665.1
Artists, Alternative Creative Spaces and Urban Transformation: Three European Case Studies

Thursday, 19 July 2018: 17:30
Location: 206A (MTCC NORTH BUILDING)
Oral Presentation
Robert HOLLANDS, Newcastle University, United Kingdom
Recent times have seen the growth of a range of cultural protests in Italy, including the creation of an imaginary ‘People’s Centre for Arts’ in a thirty-one story skyscraper in Milan by a group called Macao, whose focus on guerrilla-branding tactics and self-organised cultural production has resulted in a broader radical experiment in creative democracy (Valli, 2015). In Berlin, a 26 year old ‘art house’ KuLe has recently documented its history and considered its future in the rapidly gentrifying neighbourhood of Mitte (Kule, 2016), while in the city of Amsterdam, the former squat OT301 has sought to maintain its radical roots in its transition from ‘broedplaatsen’ (breeding place) to independent ownership (EHBK/OT301, 2014).
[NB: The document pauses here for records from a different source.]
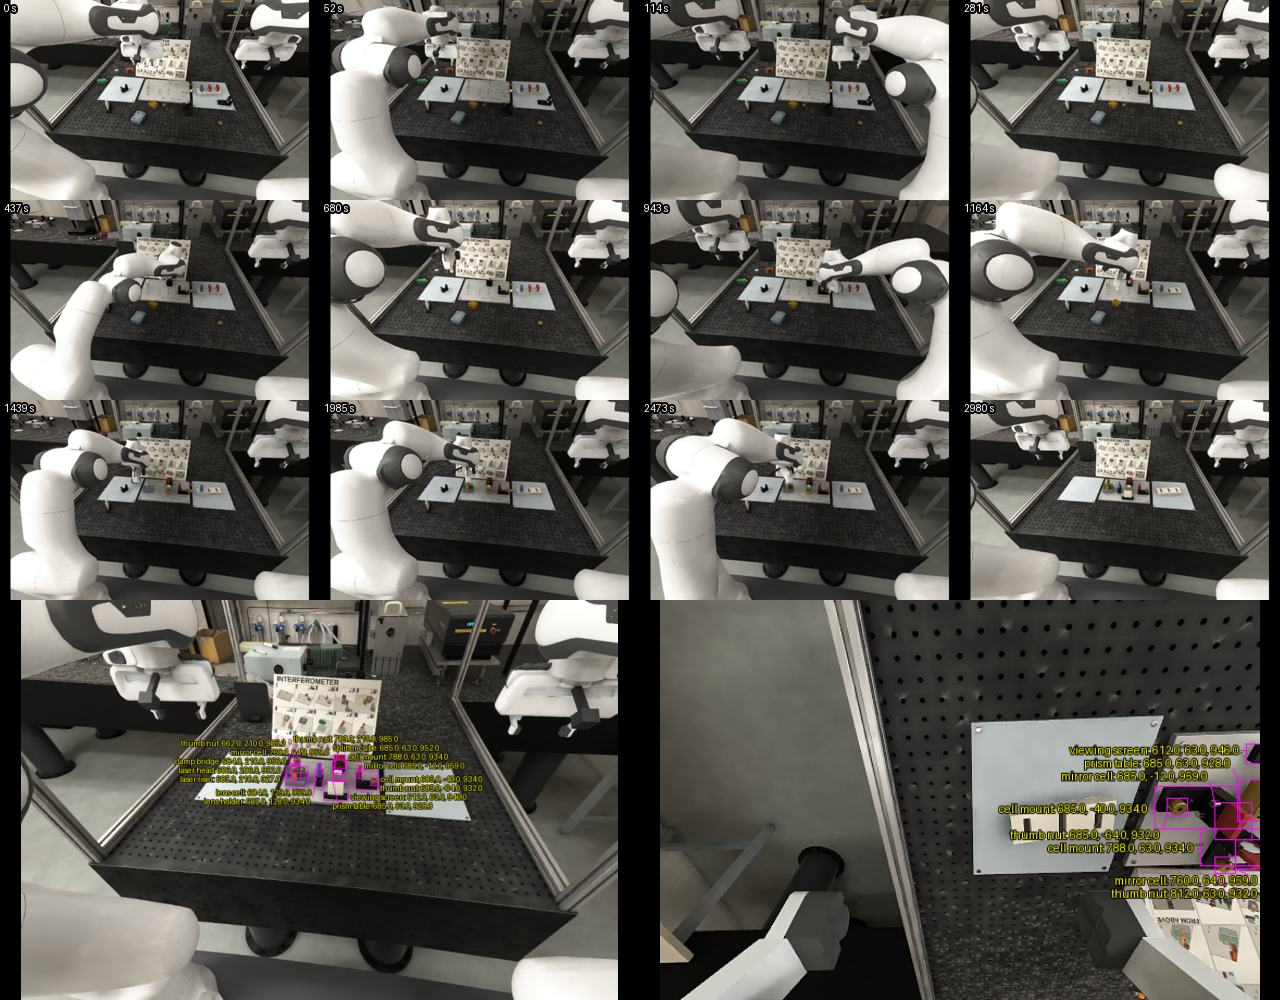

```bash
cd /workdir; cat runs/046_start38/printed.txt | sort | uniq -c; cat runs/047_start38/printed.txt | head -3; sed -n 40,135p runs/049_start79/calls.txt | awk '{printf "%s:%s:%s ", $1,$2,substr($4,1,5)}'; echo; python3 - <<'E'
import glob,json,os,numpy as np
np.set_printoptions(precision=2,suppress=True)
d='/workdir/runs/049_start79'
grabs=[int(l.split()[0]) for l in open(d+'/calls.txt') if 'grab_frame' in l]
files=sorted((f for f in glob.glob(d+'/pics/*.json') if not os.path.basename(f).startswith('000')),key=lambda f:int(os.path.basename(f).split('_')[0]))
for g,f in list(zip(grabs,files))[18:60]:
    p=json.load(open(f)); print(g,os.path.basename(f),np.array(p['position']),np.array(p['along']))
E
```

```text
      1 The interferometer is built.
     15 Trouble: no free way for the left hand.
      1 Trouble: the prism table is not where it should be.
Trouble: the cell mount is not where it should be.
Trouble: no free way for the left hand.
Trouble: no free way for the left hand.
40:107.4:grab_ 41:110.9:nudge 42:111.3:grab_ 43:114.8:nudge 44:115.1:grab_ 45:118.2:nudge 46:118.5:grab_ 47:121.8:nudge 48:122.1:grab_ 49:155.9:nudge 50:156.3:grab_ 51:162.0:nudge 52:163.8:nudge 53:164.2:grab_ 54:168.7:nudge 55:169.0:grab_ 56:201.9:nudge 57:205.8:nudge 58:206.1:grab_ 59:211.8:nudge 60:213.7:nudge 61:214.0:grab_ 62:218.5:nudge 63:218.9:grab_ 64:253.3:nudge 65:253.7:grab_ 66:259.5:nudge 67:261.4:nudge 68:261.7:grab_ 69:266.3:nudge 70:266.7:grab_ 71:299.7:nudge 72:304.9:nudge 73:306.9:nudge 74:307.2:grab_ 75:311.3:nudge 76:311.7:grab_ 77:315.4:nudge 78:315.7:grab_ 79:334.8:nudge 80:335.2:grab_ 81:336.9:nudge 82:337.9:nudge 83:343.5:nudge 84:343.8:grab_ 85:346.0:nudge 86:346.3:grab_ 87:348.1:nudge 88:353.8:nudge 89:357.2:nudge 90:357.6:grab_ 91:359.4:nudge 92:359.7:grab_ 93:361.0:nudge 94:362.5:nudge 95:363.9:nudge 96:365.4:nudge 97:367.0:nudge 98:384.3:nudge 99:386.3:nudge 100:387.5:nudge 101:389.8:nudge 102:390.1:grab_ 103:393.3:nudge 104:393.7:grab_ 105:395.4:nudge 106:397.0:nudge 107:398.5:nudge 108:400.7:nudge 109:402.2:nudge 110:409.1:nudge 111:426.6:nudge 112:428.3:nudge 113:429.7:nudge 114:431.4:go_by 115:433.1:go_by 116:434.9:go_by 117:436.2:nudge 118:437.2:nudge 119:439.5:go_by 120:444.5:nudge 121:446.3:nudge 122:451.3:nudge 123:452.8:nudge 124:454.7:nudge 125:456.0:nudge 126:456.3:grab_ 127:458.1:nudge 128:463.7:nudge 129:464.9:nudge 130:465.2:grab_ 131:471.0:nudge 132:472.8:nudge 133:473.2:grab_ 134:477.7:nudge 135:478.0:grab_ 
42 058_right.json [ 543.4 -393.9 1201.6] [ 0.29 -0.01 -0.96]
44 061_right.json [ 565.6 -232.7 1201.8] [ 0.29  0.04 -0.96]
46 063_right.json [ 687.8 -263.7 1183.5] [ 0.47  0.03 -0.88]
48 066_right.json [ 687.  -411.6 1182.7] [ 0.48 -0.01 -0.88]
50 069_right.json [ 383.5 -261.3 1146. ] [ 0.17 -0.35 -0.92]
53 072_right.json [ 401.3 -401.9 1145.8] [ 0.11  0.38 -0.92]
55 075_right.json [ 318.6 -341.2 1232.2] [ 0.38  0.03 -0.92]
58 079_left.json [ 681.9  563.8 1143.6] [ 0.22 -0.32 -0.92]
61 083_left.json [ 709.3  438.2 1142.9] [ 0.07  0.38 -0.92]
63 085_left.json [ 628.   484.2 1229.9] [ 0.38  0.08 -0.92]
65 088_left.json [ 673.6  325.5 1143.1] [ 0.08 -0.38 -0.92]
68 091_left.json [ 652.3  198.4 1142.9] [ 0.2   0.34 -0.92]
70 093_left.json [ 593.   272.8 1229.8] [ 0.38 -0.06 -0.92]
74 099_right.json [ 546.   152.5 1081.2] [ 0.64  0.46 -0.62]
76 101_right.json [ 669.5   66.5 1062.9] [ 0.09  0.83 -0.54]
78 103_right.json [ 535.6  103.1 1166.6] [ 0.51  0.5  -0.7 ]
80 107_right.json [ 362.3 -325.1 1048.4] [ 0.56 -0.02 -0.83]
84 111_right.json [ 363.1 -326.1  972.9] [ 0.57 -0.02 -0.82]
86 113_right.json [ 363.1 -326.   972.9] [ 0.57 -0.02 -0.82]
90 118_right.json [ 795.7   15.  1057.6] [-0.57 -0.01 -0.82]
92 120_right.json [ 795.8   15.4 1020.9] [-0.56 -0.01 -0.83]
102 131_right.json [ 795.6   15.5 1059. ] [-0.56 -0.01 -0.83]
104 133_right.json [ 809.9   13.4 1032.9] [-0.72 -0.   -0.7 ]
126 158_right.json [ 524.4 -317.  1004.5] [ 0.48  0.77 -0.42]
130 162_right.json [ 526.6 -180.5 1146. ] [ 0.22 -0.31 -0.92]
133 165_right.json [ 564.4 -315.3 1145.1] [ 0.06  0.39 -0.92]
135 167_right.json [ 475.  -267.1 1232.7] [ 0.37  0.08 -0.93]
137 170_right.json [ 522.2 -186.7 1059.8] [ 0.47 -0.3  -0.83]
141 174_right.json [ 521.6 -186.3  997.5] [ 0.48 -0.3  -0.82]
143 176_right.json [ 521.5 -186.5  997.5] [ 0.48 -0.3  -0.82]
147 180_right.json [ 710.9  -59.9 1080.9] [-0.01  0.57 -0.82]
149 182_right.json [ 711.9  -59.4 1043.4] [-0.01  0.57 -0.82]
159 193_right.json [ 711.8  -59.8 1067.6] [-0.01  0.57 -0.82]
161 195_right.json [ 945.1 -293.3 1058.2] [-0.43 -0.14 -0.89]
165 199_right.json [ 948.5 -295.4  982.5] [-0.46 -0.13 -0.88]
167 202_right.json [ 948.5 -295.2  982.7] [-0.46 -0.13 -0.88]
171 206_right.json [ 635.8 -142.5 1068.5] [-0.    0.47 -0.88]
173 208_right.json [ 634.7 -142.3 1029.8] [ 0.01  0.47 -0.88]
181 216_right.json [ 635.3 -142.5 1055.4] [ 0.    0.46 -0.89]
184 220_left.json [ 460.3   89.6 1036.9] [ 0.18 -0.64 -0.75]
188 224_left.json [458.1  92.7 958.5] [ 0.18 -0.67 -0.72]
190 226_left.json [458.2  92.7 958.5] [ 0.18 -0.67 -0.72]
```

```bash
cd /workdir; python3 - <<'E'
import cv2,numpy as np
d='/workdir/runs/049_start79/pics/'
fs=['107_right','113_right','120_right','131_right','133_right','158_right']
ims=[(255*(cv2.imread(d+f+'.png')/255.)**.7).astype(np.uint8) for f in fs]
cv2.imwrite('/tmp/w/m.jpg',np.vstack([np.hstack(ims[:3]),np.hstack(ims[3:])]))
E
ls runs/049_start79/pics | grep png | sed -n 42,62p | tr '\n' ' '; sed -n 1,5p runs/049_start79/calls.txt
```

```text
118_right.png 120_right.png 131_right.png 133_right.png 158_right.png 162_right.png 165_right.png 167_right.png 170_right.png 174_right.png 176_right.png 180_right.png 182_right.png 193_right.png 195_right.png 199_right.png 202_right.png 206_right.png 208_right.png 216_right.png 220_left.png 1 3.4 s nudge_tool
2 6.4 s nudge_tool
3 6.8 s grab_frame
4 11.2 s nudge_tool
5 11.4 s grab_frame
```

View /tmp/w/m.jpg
These varied, yet connected cases, are a small sample of a wide range of global examples of artistic and creative resistances, spaces, and movements, that exist in cities, despite counter urban tendencies to discourage them from forming and thriving. For despite a decade and a half of recognition about the importance of creativity in urban development and regeneration (Florida, 2002), corporate property-led urban development and neo-liberal austerity politics over the last couple of decades have paradoxically also led to new attacks on artistic livelihoods, as well as produced new conflicts and struggles over cultural spaces in cities (Mould, 2015; Sholette, 2011). The main aim of this paper is to assess the transformative potential of such alternative creative groups and spaces through a close examination of these three European case studies. The case studies chosen are analysed via five key themes including: 1. conditions of emergence 2. organisational form 3. artistic urban interventions 4. sustainability/ incorporation, and 5. the capacity to create collective cultural networks and link up with wider urban social movements.